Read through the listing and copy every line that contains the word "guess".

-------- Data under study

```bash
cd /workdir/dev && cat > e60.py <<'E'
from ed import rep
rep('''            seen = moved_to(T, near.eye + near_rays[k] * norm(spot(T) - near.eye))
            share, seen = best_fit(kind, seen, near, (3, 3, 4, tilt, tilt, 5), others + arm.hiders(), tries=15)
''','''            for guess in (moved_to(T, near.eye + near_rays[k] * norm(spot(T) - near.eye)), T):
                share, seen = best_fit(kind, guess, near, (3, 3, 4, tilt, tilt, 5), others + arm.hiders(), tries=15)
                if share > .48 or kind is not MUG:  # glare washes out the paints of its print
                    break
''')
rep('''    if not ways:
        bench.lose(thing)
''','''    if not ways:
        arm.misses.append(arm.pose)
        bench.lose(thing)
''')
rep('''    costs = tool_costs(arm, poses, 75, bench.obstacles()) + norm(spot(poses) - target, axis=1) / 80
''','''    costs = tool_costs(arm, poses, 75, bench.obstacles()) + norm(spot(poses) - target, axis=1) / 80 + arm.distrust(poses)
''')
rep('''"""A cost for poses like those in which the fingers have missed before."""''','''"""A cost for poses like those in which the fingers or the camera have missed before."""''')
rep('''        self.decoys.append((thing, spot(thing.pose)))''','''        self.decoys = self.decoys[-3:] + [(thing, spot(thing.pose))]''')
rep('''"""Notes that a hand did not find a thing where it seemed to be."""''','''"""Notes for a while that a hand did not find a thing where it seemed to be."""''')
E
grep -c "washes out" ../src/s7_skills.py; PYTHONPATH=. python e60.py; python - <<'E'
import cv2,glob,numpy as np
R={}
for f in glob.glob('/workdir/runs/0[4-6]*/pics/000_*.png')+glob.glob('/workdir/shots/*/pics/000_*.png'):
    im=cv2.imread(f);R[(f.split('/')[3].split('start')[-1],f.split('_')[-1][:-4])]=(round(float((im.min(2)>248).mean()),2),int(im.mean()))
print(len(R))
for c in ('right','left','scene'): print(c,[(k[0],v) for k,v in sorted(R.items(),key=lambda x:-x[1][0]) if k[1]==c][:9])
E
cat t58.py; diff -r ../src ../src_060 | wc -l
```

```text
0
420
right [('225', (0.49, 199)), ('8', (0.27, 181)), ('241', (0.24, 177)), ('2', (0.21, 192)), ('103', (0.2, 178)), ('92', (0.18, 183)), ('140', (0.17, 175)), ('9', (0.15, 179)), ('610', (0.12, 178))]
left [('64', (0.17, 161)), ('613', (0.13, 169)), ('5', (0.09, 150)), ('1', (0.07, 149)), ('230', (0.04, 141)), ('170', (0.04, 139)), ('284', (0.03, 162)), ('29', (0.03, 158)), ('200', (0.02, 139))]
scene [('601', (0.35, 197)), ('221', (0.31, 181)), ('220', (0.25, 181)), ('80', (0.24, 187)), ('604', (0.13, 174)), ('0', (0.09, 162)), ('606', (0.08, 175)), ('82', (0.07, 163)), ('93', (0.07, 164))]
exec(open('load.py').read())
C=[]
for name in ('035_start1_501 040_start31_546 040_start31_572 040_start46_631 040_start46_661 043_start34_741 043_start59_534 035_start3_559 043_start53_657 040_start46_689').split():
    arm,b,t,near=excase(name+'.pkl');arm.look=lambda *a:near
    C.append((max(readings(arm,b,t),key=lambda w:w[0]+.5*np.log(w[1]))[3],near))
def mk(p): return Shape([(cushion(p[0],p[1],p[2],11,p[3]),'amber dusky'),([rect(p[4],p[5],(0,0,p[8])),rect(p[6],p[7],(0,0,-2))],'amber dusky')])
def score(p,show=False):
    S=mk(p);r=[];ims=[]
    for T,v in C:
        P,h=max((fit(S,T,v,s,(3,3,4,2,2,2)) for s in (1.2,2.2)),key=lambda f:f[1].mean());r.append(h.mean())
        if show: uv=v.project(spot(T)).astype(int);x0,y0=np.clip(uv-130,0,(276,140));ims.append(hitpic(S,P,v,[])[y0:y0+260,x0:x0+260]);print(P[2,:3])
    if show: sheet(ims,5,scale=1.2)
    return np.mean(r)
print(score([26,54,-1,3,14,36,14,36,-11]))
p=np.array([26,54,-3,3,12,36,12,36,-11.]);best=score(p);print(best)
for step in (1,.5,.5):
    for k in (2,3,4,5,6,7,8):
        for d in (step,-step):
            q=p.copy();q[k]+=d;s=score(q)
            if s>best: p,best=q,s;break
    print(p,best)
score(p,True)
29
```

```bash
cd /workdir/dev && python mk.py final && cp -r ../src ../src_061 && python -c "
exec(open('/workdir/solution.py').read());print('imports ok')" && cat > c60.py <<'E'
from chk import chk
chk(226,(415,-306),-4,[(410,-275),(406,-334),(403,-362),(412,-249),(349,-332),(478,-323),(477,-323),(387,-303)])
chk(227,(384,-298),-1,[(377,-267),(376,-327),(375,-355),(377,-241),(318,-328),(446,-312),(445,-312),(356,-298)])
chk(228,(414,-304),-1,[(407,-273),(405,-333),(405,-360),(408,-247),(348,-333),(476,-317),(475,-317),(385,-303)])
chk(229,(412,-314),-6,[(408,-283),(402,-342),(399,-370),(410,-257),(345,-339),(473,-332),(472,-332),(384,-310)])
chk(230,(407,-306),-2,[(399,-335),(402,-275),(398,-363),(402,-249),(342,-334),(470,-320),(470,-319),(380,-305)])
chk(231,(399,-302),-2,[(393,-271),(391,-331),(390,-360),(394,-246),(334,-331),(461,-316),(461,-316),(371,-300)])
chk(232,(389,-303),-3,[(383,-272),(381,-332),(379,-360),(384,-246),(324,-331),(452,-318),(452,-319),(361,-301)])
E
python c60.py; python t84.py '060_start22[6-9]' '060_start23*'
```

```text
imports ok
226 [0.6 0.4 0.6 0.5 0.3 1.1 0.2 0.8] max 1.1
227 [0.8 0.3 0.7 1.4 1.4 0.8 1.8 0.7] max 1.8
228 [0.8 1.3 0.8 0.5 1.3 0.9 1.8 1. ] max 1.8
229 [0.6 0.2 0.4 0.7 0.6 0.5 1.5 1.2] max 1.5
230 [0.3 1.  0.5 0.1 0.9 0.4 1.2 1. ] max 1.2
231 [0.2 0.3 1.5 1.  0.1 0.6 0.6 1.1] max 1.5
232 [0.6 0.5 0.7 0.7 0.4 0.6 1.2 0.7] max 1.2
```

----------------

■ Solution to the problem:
''','''            for guess in (moved_to(T, near.eye + near_rays[k] * norm(spot(T) - near.eye)), T):
                share, seen = best_fit(kind, guess, near, (3, 3, 4, tilt, tilt, 5), others + arm.hiders(), tries=15)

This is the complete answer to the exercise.